41

"Het priesterschap van de priesters veronderstelt weliswaar de sacramenten van de christelijke initiatie, maar wordt toch overgedragen door dat speciale sacrament dat de priesters door de zalving van de Heilige Geest tekent met een bijzonder merkteken en hen zo gelijkvormig aan Christus-Priester maakt, dat zij in de persoon van Christus, het Hoofd, kunnen optreden" (Tweede Vaticaans Concilie, Decreet Presbyterorum ordinis, 2). De Kerk is wat zij is, niet door een menselijke gril, maar door de uitdrukkelijke wil van haar stichter, Jezus Christus. "Het offer en het priesterschap zijn op goddelijk gezag zo verbonden, dat beide in de gehele wet [het oude en het nieuwe verbond] bestaan hebben. Van de Kerk immers, die door de instelling van de Heer het zichtbaar offer van de Eucharistie heeft ontvangen, dient men te zeggen dat in haar het nieuwe, zichtbare en uitwendige priesterschap bestaat waarnaar het oude overgebracht is" (Concilie van Trente, Doctrina de sacramento ordinis, cap. 1; DS 1764957).

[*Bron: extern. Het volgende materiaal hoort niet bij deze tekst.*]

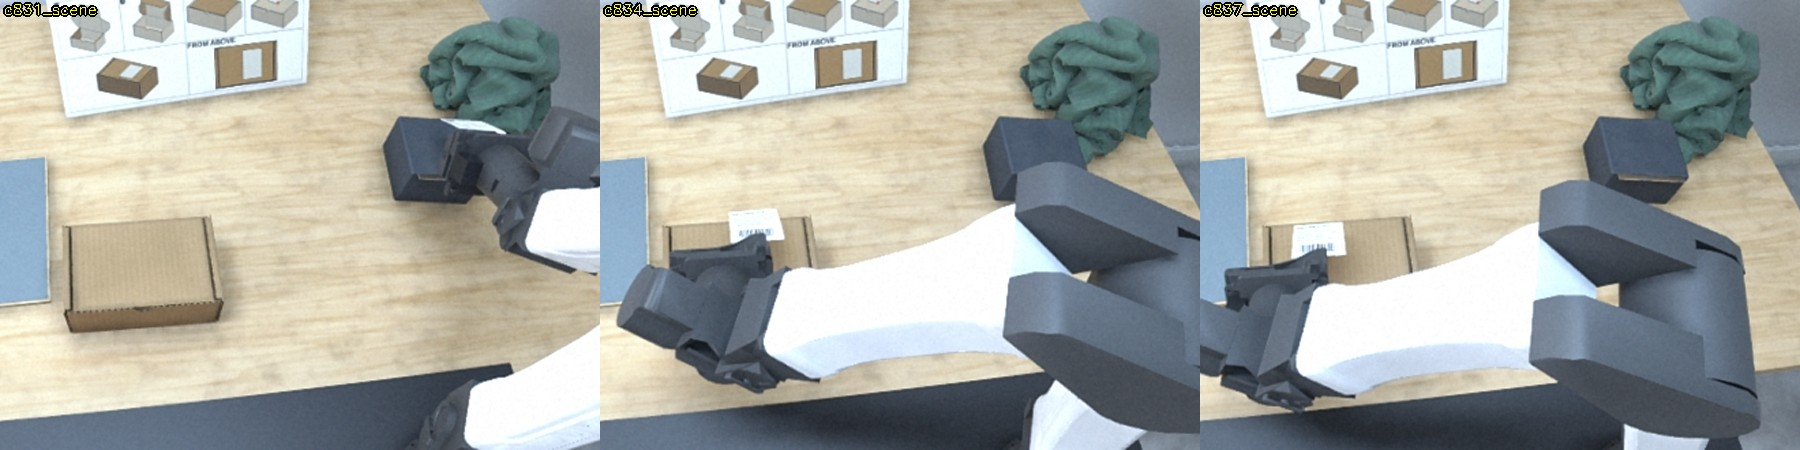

Wie gewijd is, bezit boven het algemeen priesterschap van alle gelovigen ook het ambtelijk priesterschap. Derhalve kan men, ook al zou het een dwaling zijn te verdedigen dat een priester meer gelovige is dan elke andere gelovige, heel goed stellen dat hij meer priester is. Hij behoort zoals alle gelovigen tot dit priesterlijk volk dat door Christus is vrijgekocht en is bovendien gemarkeerd met het teken van het ambtelijk priesterschap, dat "qua aard en niet alleen naar rangorde onderscheiden is" (Tweede Vaticaans Concilie, Dogmatische constitutie Lumen gentium, 10) van het algemeen priesterschap van de gelovige.